The mystery deepens with each passing day.
Could it be Judao Global?
As security researcher Zilayo noted, JUDAO appears to be a complete black box.
Their Twitter page is bare bones, not much activity lately, no way to reach them, no acknowledgment that millions in user funds are permanently locked. So hard to tell if it actually them.
Rekt News reached out to JuCoin Labs, who announced a partnership with JUDAO, but received no response.
But plot twist time: what if this wasn't just garden-variety incompetence?
The whole setup reeks of something fishier than a week-old sushi buffet.
Maybe user funds were never supposed to make it back out alive, and our wannabe Bruce Lee accidentally locked himself out of his own con.

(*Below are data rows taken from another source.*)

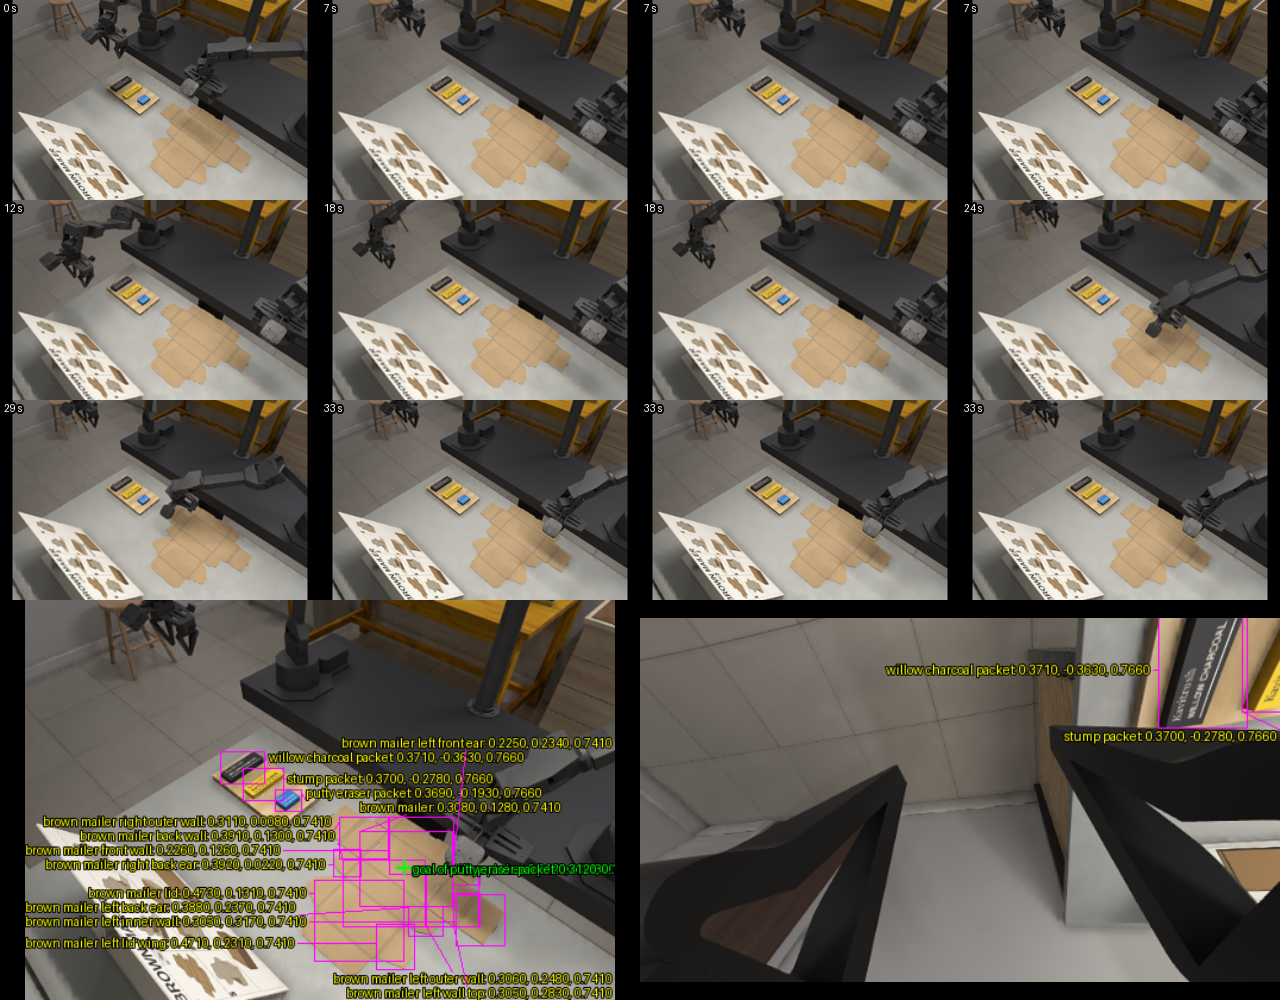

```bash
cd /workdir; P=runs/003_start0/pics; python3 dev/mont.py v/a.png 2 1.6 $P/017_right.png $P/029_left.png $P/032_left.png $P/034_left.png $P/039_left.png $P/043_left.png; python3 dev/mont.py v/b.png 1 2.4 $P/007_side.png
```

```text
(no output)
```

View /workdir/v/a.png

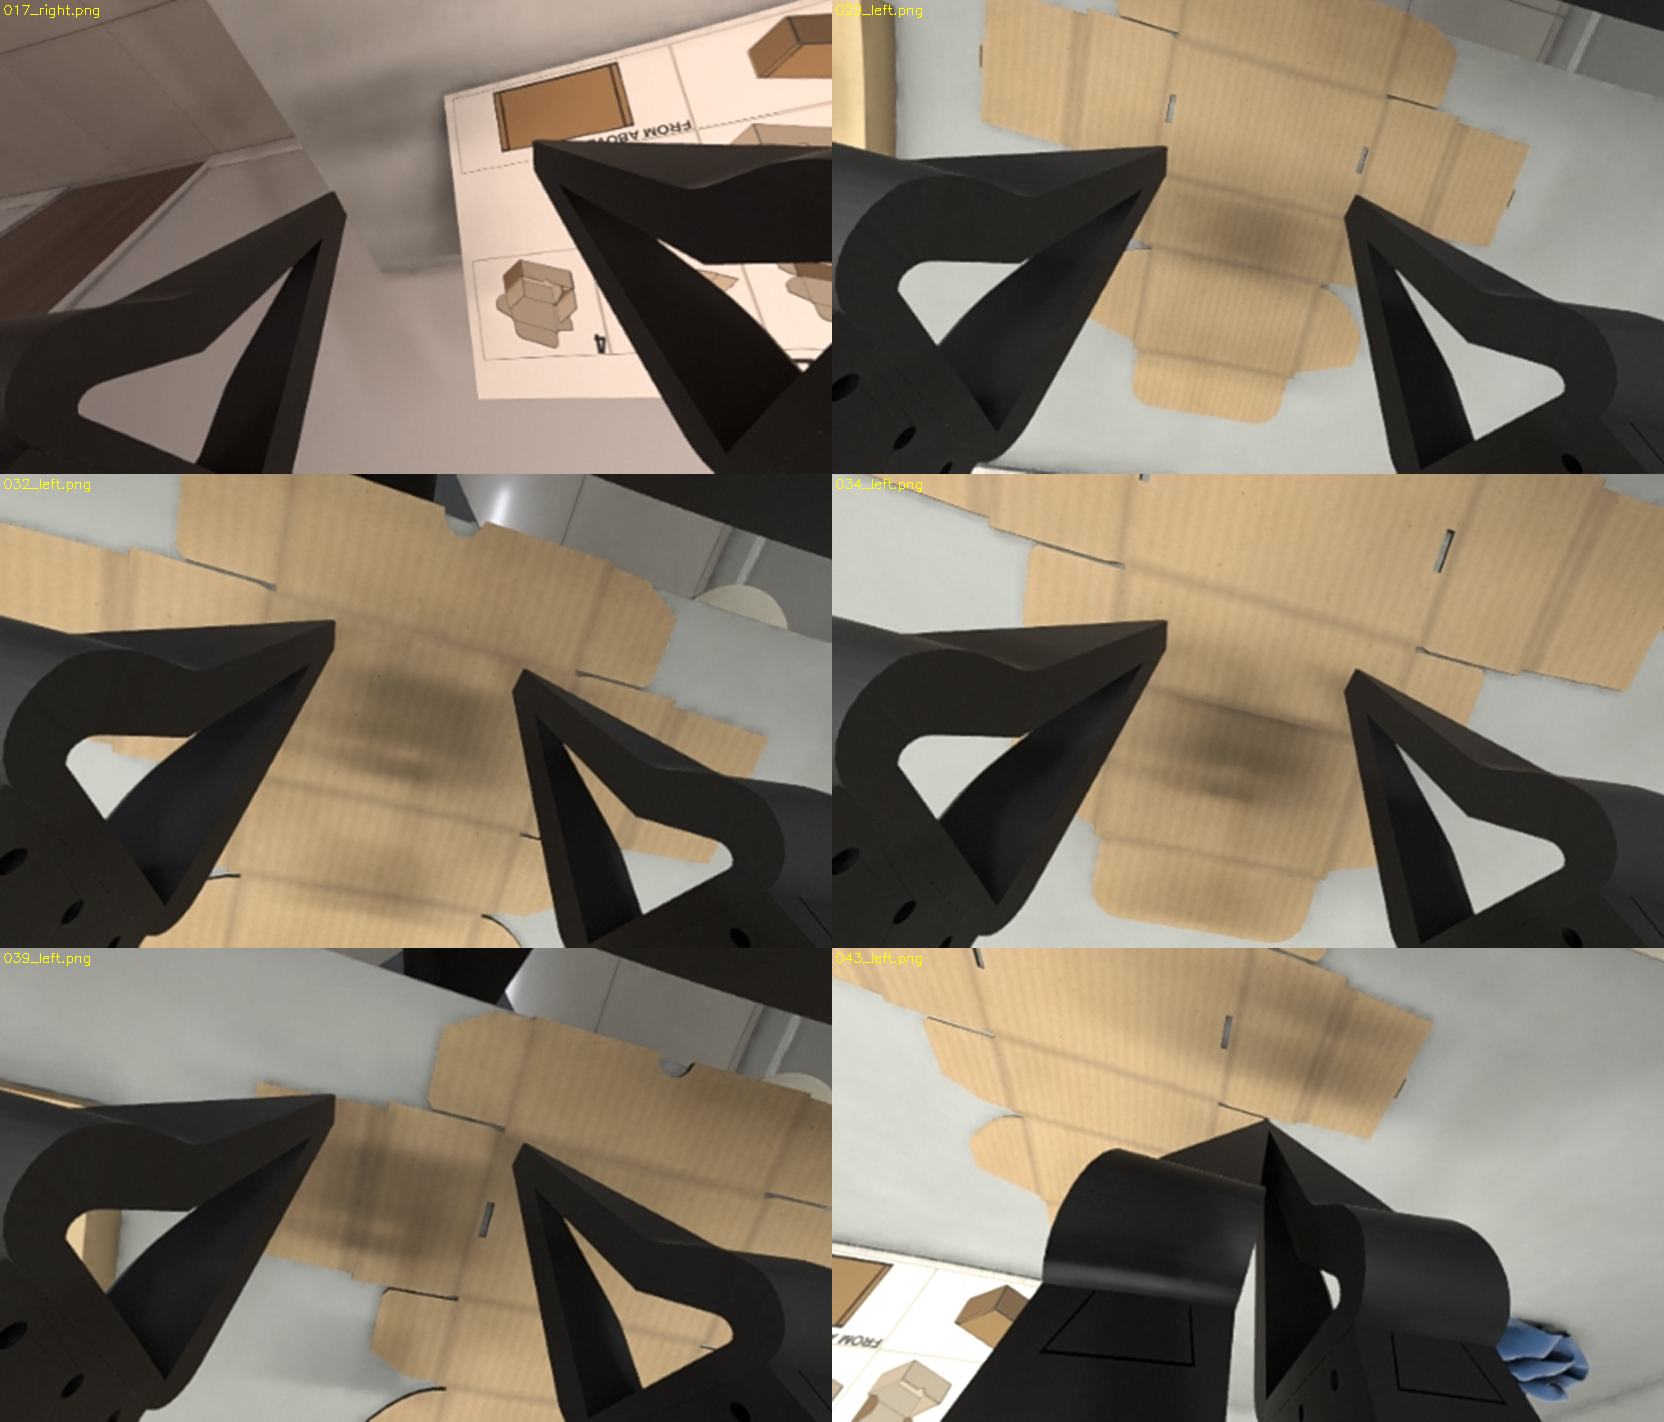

Whatever project lies behind this disaster has achieved something remarkable: a spirit that harbors absolutely nothing, including responsibility for the mess they created.
If this was indeed a presale operation, participants likely remain completely unaware their funds are frozen forever, still waiting for tokens that will never arrive.
The address currently sits unlabeled on Arkham, holding over $20 million in POL with nothing but "Fundpool (Proxy)" as identification.
Someone out there knows who's behind this mess.
If anyone can definitively identify this project or has information about the locked funds, drop the crypto community a line - we'd love to properly label one of 2025's most expensive screw ups.
But seriously, who got rugged here? The anonymous project creators, the clueless presale participants, or the Temu version of Bruce Lee?
When your greatest achievement is accidentally rugpulling yourself, have you mastered the art of failure or just proven that some dragons should never have left their cave?